応力(Stress)と変形量(Strain)のグラフは応力-ひずみ曲線S-Sカーブと呼ばれ、高分子材料に限らず、金属をはじめさまざまな材料の特性の評価に使われます。固いのか柔らかいのか?伸びるのか脆いのか?が一目でわかります。

また例えば材料の厚みが厚いと同じ荷重をかけても変形量は小さくなるので、他の材料と比べるためには荷重を試料の断面積で割り算して圧力の単位で応力を計算します。
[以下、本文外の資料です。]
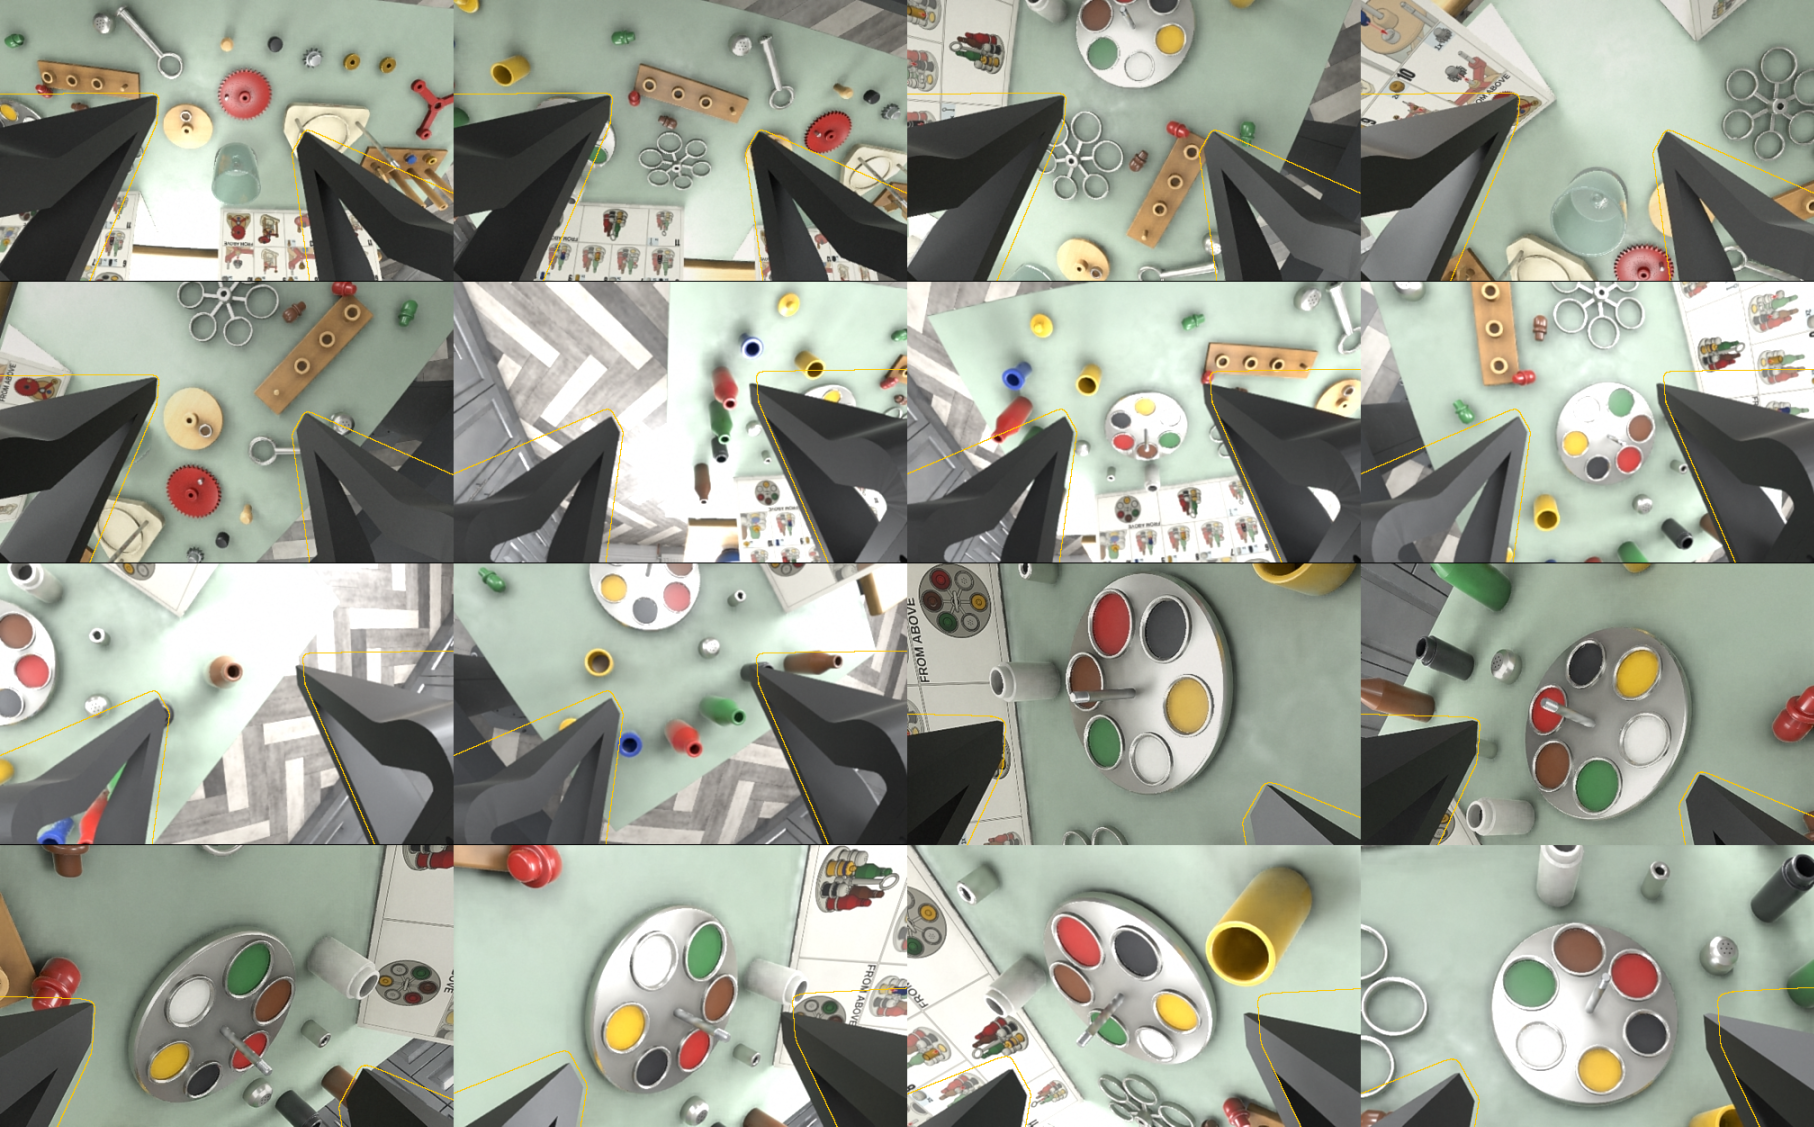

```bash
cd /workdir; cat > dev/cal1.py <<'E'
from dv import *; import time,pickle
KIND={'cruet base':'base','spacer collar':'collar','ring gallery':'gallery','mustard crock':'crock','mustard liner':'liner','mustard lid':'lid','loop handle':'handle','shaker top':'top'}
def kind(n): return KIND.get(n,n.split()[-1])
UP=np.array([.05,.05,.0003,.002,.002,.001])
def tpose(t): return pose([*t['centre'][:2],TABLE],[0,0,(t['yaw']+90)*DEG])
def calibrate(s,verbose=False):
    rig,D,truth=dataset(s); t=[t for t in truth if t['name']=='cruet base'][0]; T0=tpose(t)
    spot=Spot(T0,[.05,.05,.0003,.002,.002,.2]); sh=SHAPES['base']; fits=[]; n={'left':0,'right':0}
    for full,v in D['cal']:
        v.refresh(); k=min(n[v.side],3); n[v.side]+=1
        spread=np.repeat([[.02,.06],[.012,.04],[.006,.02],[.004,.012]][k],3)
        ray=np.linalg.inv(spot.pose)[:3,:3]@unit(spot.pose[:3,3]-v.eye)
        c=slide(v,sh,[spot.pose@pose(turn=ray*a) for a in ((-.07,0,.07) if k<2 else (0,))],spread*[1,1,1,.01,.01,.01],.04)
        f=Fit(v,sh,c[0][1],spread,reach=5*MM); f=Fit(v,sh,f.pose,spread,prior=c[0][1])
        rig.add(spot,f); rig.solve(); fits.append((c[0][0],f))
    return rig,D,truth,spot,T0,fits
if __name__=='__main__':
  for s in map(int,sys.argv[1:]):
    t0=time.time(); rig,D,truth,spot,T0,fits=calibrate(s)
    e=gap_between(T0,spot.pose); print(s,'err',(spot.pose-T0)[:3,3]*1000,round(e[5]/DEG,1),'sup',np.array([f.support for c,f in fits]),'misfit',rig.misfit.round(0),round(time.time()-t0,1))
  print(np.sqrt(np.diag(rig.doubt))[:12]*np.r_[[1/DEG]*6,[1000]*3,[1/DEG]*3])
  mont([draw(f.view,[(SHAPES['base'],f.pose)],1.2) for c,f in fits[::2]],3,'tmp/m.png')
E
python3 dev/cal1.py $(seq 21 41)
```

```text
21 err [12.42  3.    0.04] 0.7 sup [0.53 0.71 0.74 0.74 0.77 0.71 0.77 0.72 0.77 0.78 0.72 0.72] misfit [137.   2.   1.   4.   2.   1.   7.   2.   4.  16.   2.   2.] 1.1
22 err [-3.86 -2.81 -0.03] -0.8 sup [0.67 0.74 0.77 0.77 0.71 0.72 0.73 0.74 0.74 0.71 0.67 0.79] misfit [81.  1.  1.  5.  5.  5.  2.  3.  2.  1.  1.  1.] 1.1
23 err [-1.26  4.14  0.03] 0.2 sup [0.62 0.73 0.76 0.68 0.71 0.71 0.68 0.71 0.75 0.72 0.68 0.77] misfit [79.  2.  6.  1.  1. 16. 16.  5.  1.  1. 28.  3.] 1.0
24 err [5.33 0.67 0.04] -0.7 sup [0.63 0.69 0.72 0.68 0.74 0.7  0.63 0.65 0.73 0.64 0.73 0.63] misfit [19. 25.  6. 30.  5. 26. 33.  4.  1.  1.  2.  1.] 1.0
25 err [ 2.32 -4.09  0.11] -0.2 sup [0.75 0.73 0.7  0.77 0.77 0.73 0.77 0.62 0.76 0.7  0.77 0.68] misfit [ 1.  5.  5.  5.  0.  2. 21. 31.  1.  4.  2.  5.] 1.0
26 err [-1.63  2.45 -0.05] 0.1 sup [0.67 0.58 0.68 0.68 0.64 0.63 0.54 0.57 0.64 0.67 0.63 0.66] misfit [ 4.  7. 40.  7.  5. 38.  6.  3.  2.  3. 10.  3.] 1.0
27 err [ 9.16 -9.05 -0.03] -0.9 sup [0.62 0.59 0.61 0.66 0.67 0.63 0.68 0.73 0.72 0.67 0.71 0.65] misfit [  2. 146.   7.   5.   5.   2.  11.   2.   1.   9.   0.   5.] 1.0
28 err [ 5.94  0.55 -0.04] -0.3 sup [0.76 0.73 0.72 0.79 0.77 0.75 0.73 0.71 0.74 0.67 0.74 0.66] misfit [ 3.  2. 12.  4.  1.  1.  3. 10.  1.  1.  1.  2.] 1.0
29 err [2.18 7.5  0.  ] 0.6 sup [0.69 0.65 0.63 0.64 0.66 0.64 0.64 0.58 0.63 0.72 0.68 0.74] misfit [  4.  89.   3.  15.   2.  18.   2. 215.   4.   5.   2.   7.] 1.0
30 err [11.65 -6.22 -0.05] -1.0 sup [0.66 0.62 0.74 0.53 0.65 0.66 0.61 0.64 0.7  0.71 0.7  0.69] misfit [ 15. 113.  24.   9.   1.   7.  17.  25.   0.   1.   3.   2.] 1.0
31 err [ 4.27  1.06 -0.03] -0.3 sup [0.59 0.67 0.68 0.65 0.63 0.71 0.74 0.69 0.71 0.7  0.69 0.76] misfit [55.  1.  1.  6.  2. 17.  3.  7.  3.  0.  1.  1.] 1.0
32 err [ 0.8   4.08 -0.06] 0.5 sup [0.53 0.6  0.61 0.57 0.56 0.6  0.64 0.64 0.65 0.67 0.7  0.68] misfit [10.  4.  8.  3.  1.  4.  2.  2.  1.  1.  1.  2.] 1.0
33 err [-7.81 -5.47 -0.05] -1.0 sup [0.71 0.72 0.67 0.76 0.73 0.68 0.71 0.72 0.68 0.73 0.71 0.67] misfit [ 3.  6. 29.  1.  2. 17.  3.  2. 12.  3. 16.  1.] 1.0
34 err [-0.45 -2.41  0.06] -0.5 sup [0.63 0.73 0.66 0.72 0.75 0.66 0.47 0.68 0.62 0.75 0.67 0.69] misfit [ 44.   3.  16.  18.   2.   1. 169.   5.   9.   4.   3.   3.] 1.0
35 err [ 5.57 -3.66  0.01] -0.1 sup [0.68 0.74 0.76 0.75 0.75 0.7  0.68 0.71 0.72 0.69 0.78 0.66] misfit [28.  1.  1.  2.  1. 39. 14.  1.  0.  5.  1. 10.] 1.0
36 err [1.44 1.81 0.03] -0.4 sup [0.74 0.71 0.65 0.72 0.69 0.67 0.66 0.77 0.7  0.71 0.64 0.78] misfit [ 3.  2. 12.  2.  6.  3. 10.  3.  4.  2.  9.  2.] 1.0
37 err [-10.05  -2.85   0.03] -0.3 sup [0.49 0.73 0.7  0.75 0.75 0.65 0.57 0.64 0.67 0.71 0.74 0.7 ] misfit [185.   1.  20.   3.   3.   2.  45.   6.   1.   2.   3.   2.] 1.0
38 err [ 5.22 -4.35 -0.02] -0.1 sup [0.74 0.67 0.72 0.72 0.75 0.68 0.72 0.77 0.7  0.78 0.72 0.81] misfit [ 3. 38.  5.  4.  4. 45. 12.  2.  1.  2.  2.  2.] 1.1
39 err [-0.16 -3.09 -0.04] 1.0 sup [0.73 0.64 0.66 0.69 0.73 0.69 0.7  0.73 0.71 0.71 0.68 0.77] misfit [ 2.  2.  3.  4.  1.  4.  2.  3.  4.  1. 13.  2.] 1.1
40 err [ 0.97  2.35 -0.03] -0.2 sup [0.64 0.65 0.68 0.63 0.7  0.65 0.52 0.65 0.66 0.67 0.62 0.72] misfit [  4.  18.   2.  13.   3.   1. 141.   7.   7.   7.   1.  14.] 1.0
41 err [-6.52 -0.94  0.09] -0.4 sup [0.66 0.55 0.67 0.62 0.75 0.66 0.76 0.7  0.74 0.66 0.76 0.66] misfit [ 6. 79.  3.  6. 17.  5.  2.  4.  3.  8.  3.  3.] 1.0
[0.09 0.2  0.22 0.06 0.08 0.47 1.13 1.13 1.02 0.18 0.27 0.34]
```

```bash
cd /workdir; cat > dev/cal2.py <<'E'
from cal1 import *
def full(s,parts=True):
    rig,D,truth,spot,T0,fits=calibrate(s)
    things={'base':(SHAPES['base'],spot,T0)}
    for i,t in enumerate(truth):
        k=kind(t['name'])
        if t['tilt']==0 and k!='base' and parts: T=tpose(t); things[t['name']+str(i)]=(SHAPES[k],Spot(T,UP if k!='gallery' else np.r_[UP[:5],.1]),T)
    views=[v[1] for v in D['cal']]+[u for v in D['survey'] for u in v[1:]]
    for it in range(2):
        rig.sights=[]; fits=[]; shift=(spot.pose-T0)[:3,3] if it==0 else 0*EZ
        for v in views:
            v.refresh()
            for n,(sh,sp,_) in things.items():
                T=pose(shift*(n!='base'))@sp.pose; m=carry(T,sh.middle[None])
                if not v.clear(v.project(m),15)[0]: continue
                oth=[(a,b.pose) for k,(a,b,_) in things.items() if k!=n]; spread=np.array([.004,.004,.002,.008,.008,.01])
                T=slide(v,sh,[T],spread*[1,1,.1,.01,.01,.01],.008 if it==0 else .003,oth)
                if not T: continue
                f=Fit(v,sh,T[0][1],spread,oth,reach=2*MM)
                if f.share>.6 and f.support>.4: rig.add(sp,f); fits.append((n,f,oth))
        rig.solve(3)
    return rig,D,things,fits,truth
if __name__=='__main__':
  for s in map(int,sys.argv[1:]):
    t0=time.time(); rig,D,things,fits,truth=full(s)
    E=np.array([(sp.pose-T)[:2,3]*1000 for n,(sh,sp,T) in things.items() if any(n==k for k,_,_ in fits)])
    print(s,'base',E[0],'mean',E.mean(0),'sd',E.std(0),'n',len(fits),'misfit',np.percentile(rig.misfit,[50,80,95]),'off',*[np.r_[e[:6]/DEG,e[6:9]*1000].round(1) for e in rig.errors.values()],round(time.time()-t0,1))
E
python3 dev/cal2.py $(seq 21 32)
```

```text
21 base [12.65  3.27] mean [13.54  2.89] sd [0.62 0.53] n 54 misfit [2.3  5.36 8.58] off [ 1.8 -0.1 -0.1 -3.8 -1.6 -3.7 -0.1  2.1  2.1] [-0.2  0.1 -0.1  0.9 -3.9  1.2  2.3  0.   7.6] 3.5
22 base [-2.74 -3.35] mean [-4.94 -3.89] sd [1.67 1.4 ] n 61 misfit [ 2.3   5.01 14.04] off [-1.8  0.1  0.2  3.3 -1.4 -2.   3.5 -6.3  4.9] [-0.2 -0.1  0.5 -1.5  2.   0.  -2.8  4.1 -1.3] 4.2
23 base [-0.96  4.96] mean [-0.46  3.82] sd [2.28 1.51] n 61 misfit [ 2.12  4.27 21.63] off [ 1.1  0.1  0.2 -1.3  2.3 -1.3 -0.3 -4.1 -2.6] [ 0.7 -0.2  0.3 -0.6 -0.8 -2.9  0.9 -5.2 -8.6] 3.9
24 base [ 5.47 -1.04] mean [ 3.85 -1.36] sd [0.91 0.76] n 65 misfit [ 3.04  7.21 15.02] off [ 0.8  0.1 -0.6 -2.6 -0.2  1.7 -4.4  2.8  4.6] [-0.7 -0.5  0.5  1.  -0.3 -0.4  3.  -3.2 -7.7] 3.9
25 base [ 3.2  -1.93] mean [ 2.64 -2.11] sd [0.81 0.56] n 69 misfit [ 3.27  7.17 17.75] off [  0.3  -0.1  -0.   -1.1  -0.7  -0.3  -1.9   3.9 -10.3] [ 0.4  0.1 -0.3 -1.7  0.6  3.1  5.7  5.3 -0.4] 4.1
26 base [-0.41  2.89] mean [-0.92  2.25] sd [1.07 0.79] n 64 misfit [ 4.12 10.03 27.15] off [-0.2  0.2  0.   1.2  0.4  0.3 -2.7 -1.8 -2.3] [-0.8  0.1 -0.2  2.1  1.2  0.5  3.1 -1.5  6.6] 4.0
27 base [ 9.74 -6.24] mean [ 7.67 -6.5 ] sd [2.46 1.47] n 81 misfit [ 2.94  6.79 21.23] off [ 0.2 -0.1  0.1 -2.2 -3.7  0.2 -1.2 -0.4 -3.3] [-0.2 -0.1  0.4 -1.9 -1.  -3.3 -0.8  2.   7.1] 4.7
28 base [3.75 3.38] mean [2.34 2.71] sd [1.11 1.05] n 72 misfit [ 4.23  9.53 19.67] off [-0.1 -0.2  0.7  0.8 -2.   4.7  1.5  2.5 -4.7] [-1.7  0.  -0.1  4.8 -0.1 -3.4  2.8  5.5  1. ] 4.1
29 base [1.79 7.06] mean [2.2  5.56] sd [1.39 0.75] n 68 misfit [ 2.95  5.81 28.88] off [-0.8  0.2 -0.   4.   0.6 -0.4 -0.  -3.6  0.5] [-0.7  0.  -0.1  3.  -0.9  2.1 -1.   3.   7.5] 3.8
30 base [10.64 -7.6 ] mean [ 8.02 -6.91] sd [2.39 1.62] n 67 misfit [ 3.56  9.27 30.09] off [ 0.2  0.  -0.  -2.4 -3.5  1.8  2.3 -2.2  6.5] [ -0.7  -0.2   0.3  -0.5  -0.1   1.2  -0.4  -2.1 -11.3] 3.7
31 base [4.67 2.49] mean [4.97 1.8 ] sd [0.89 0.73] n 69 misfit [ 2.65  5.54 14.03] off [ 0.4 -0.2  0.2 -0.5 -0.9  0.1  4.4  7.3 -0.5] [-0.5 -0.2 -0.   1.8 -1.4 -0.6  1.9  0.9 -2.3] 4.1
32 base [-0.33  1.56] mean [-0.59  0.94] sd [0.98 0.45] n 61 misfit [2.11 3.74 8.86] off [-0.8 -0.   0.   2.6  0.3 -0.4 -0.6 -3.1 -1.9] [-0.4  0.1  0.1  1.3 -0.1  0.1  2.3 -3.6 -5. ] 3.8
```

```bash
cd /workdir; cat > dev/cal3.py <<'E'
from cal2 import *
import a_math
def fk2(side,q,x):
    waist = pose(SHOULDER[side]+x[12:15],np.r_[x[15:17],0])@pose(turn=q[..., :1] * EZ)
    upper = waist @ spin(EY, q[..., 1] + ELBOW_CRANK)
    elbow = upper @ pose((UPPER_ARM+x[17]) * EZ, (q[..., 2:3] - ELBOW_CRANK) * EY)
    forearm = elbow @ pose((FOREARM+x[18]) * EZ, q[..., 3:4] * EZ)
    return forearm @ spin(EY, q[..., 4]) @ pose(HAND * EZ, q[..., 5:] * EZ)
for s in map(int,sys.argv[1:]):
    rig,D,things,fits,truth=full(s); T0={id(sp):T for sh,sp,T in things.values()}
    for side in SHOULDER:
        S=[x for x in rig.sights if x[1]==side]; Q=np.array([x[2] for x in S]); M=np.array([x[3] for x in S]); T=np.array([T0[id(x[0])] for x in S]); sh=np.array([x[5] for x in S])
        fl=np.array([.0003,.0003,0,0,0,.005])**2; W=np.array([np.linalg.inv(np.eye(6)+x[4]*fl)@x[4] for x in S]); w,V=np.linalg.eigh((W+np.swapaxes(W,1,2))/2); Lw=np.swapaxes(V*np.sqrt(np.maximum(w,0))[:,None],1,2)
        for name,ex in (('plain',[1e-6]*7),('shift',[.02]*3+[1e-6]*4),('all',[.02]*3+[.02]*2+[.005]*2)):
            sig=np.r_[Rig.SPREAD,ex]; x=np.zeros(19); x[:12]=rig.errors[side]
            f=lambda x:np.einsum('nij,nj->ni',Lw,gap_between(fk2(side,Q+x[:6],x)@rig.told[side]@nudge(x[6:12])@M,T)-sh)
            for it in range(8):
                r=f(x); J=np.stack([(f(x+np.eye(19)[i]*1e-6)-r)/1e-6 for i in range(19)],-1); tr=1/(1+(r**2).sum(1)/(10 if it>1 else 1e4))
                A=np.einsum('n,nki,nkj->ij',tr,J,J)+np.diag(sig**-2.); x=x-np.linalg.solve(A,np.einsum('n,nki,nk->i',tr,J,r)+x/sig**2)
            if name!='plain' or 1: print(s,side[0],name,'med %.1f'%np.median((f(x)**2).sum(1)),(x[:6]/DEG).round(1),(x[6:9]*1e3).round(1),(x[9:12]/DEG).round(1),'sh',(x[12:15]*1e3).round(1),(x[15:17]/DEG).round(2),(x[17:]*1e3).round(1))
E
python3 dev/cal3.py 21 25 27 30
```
 材料を上下に引張る試験が引張試験です。その最大応力を引張強さといいます。逆に上下から押す試験は圧縮試験といい、最大応力は圧縮強さです。高分子の応力は変形させる速さに依存し、一般的に早いほど強さが強くなります。

 高分子は金属に比べて弾性(変形が大きくても元に戻る。反発する。例えばゴム。)に富みます。これは金属が結晶なのに対して高分子が非晶性(電気的にランダムに固まっている状態)のためです。

 機械的性質の応力は大きく3種類、引張り応力、その逆の圧縮応力と材料をずらすときの応力のせん断応力があり、材料を変形させるときにそれぞれの応力が混ざり合って元に戻ろうとします。